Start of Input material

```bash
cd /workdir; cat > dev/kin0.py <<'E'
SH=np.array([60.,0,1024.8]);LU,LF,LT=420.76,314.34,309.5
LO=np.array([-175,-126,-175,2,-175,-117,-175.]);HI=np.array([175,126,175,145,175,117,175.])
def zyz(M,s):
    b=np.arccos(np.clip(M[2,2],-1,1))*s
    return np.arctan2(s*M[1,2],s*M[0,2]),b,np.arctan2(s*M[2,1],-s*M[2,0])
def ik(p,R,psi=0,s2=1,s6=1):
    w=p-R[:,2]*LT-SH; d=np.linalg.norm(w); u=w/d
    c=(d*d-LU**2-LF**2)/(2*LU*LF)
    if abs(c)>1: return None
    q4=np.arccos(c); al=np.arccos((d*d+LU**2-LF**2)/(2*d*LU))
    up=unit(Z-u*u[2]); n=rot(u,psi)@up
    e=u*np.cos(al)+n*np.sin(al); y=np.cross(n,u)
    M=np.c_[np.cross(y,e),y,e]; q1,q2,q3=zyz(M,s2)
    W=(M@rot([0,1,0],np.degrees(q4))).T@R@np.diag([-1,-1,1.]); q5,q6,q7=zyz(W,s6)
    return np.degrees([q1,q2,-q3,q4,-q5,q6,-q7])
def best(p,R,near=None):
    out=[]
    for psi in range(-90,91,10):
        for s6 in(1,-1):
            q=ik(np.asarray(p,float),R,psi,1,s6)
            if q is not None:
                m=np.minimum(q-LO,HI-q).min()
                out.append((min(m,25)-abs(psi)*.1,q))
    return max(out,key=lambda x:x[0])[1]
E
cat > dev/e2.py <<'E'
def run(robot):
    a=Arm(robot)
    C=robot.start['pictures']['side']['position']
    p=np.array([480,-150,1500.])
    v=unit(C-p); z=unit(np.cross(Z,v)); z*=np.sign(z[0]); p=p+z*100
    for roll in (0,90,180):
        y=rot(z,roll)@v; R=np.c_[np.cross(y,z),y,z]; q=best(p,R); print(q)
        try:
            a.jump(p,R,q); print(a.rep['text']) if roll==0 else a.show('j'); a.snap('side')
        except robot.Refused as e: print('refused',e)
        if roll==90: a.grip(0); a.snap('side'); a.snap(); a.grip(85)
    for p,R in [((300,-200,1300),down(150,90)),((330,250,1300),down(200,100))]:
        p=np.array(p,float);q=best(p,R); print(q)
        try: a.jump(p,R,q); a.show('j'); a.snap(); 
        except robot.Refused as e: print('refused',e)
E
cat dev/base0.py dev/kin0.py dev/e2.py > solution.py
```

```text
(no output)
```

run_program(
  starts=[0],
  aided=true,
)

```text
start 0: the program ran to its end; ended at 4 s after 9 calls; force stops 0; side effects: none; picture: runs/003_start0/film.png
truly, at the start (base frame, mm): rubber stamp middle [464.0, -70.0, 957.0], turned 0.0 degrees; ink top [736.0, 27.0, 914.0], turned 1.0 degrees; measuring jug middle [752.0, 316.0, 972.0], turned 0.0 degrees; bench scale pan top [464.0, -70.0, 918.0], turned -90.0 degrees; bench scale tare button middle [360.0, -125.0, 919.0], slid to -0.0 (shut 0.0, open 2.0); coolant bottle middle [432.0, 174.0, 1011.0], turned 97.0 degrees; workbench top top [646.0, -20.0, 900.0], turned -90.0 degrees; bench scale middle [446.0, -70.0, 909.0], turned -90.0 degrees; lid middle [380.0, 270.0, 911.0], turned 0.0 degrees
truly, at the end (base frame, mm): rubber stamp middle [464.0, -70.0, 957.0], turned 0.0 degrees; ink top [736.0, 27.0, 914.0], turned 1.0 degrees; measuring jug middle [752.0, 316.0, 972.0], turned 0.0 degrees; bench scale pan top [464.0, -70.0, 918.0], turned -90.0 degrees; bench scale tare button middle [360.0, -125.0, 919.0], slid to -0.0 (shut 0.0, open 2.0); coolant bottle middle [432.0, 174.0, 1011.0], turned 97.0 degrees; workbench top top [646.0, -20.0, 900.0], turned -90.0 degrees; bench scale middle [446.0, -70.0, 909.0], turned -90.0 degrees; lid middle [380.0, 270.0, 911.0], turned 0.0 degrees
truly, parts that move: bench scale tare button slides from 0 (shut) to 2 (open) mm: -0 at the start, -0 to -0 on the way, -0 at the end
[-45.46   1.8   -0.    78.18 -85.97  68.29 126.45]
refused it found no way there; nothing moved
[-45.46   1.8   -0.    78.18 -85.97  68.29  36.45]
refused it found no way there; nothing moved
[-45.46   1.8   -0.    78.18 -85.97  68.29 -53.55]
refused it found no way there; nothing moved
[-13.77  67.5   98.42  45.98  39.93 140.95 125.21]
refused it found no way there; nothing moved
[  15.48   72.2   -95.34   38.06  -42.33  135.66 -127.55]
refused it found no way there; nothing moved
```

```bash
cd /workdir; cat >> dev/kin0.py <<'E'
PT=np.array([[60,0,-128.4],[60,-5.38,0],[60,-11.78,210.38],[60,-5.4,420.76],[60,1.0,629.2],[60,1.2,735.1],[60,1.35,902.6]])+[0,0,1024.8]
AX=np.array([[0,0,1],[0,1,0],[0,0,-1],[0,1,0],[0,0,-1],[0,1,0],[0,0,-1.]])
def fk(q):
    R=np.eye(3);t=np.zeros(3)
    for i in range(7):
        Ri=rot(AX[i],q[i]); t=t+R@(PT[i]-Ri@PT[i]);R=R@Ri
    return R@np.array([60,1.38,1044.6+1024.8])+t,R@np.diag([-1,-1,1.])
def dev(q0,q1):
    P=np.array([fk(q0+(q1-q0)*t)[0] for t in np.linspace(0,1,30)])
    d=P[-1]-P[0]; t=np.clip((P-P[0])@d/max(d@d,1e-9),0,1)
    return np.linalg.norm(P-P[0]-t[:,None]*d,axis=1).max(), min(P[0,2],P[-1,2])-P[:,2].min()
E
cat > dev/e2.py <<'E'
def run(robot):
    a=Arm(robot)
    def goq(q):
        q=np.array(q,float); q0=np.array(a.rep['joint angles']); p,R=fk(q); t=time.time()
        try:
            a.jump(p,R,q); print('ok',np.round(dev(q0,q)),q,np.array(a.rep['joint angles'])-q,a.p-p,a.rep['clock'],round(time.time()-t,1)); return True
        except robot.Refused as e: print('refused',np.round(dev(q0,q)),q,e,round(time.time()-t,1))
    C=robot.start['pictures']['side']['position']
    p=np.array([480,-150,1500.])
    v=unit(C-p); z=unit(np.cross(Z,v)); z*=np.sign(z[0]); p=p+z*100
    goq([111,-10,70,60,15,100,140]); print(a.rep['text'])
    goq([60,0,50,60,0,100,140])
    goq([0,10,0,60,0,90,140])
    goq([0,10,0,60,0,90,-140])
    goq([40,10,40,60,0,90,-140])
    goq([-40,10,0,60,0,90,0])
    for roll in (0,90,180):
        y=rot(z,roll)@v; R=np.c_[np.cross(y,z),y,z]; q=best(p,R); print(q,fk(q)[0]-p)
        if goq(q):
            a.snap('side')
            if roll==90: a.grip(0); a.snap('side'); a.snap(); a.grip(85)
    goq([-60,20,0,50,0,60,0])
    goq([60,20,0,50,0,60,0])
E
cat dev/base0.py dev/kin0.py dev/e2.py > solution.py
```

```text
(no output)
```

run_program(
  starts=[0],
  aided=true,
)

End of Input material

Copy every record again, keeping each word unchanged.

```bash
cd /workdir; cat > dev/kin0.py <<'E'
SH=np.array([60.,0,1024.8]);LU,LF,LT=420.76,314.34,309.5
LO=np.array([-175,-126,-175,2,-175,-117,-175.]);HI=np.array([175,126,175,145,175,117,175.])
def zyz(M,s):
    b=np.arccos(np.clip(M[2,2],-1,1))*s
    return np.arctan2(s*M[1,2],s*M[0,2]),b,np.arctan2(s*M[2,1],-s*M[2,0])
def ik(p,R,psi=0,s2=1,s6=1):
    w=p-R[:,2]*LT-SH; d=np.linalg.norm(w); u=w/d
    c=(d*d-LU**2-LF**2)/(2*LU*LF)
    if abs(c)>1: return None
    q4=np.arccos(c); al=np.arccos((d*d+LU**2-LF**2)/(2*d*LU))
    up=unit(Z-u*u[2]); n=rot(u,psi)@up
    e=u*np.cos(al)+n*np.sin(al); y=np.cross(n,u)
    M=np.c_[np.cross(y,e),y,e]; q1,q2,q3=zyz(M,s2)
    W=(M@rot([0,1,0],np.degrees(q4))).T@R@np.diag([-1,-1,1.]); q5,q6,q7=zyz(W,s6)
    return np.degrees([q1,q2,-q3,q4,-q5,q6,-q7])
def best(p,R,near=None):
    out=[]
    for psi in range(-90,91,10):
        for s6 in(1,-1):
            q=ik(np.asarray(p,float),R,psi,1,s6)
            if q is not None:
                m=np.minimum(q-LO,HI-q).min()
                out.append((min(m,25)-abs(psi)*.1,q))
    return max(out,key=lambda x:x[0])[1]
E
cat > dev/e2.py <<'E'
def run(robot):
    a=Arm(robot)
    C=robot.start['pictures']['side']['position']
    p=np.array([480,-150,1500.])
    v=unit(C-p); z=unit(np.cross(Z,v)); z*=np.sign(z[0]); p=p+z*100
    for roll in (0,90,180):
        y=rot(z,roll)@v; R=np.c_[np.cross(y,z),y,z]; q=best(p,R); print(q)
        try:
            a.jump(p,R,q); print(a.rep['text']) if roll==0 else a.show('j'); a.snap('side')
        except robot.Refused as e: print('refused',e)
        if roll==90: a.grip(0); a.snap('side'); a.snap(); a.grip(85)
    for p,R in [((300,-200,1300),down(150,90)),((330,250,1300),down(200,100))]:
        p=np.array(p,float);q=best(p,R); print(q)
        try: a.jump(p,R,q); a.show('j'); a.snap(); 
        except robot.Refused as e: print('refused',e)
E
cat dev/base0.py dev/kin0.py dev/e2.py > solution.py
```

```text
(no output)
```

run_program(
  starts=[0],
  aided=true,
)

```text
start 0: the program ran to its end; ended at 4 s after 9 calls; force stops 0; side effects: none; picture: runs/003_start0/film.png
truly, at the start (base frame, mm): rubber stamp middle [464.0, -70.0, 957.0], turned 0.0 degrees; ink top [736.0, 27.0, 914.0], turned 1.0 degrees; measuring jug middle [752.0, 316.0, 972.0], turned 0.0 degrees; bench scale pan top [464.0, -70.0, 918.0], turned -90.0 degrees; bench scale tare button middle [360.0, -125.0, 919.0], slid to -0.0 (shut 0.0, open 2.0); coolant bottle middle [432.0, 174.0, 1011.0], turned 97.0 degrees; workbench top top [646.0, -20.0, 900.0], turned -90.0 degrees; bench scale middle [446.0, -70.0, 909.0], turned -90.0 degrees; lid middle [380.0, 270.0, 911.0], turned 0.0 degrees
truly, at the end (base frame, mm): rubber stamp middle [464.0, -70.0, 957.0], turned 0.0 degrees; ink top [736.0, 27.0, 914.0], turned 1.0 degrees; measuring jug middle [752.0, 316.0, 972.0], turned 0.0 degrees; bench scale pan top [464.0, -70.0, 918.0], turned -90.0 degrees; bench scale tare button middle [360.0, -125.0, 919.0], slid to -0.0 (shut 0.0, open 2.0); coolant bottle middle [432.0, 174.0, 1011.0], turned 97.0 degrees; workbench top top [646.0, -20.0, 900.0], turned -90.0 degrees; bench scale middle [446.0, -70.0, 909.0], turned -90.0 degrees; lid middle [380.0, 270.0, 911.0], turned 0.0 degrees
truly, parts that move: bench scale tare button slides from 0 (shut) to 2 (open) mm: -0 at the start, -0 to -0 on the way, -0 at the end
[-45.46   1.8   -0.    78.18 -85.97  68.29 126.45]
refused it found no way there; nothing moved
[-45.46   1.8   -0.    78.18 -85.97  68.29  36.45]
refused it found no way there; nothing moved
[-45.46   1.8   -0.    78.18 -85.97  68.29 -53.55]
refused it found no way there; nothing moved
[-13.77  67.5   98.42  45.98  39.93 140.95 125.21]
refused it found no way there; nothing moved
[  15.48   72.2   -95.34   38.06  -42.33  135.66 -127.55]
refused it found no way there; nothing moved
```

```bash
cd /workdir; cat >> dev/kin0.py <<'E'
PT=np.array([[60,0,-128.4],[60,-5.38,0],[60,-11.78,210.38],[60,-5.4,420.76],[60,1.0,629.2],[60,1.2,735.1],[60,1.35,902.6]])+[0,0,1024.8]
AX=np.array([[0,0,1],[0,1,0],[0,0,-1],[0,1,0],[0,0,-1],[0,1,0],[0,0,-1.]])
def fk(q):
    R=np.eye(3);t=np.zeros(3)
    for i in range(7):
        Ri=rot(AX[i],q[i]); t=t+R@(PT[i]-Ri@PT[i]);R=R@Ri
    return R@np.array([60,1.38,1044.6+1024.8])+t,R@np.diag([-1,-1,1.])
def dev(q0,q1):
    P=np.array([fk(q0+(q1-q0)*t)[0] for t in np.linspace(0,1,30)])
    d=P[-1]-P[0]; t=np.clip((P-P[0])@d/max(d@d,1e-9),0,1)
    return np.linalg.norm(P-P[0]-t[:,None]*d,axis=1).max(), min(P[0,2],P[-1,2])-P[:,2].min()
E
cat > dev/e2.py <<'E'
def run(robot):
    a=Arm(robot)
    def goq(q):
        q=np.array(q,float); q0=np.array(a.rep['joint angles']); p,R=fk(q); t=time.time()
        try:
            a.jump(p,R,q); print('ok',np.round(dev(q0,q)),q,np.array(a.rep['joint angles'])-q,a.p-p,a.rep['clock'],round(time.time()-t,1)); return True
        except robot.Refused as e: print('refused',np.round(dev(q0,q)),q,e,round(time.time()-t,1))
    C=robot.start['pictures']['side']['position']
    p=np.array([480,-150,1500.])
    v=unit(C-p); z=unit(np.cross(Z,v)); z*=np.sign(z[0]); p=p+z*100
    goq([111,-10,70,60,15,100,140]); print(a.rep['text'])
    goq([60,0,50,60,0,100,140])
    goq([0,10,0,60,0,90,140])
    goq([0,10,0,60,0,90,-140])
    goq([40,10,40,60,0,90,-140])
    goq([-40,10,0,60,0,90,0])
    for roll in (0,90,180):
        y=rot(z,roll)@v; R=np.c_[np.cross(y,z),y,z]; q=best(p,R); print(q,fk(q)[0]-p)
        if goq(q):
            a.snap('side')
            if roll==90: a.grip(0); a.snap('side'); a.snap(); a.grip(85)
    goq([-60,20,0,50,0,60,0])
    goq([60,20,0,50,0,60,0])
E
cat dev/base0.py dev/kin0.py dev/e2.py > solution.py
```

```text
(no output)
```

run_program(
  starts=[0],
  aided=true,
)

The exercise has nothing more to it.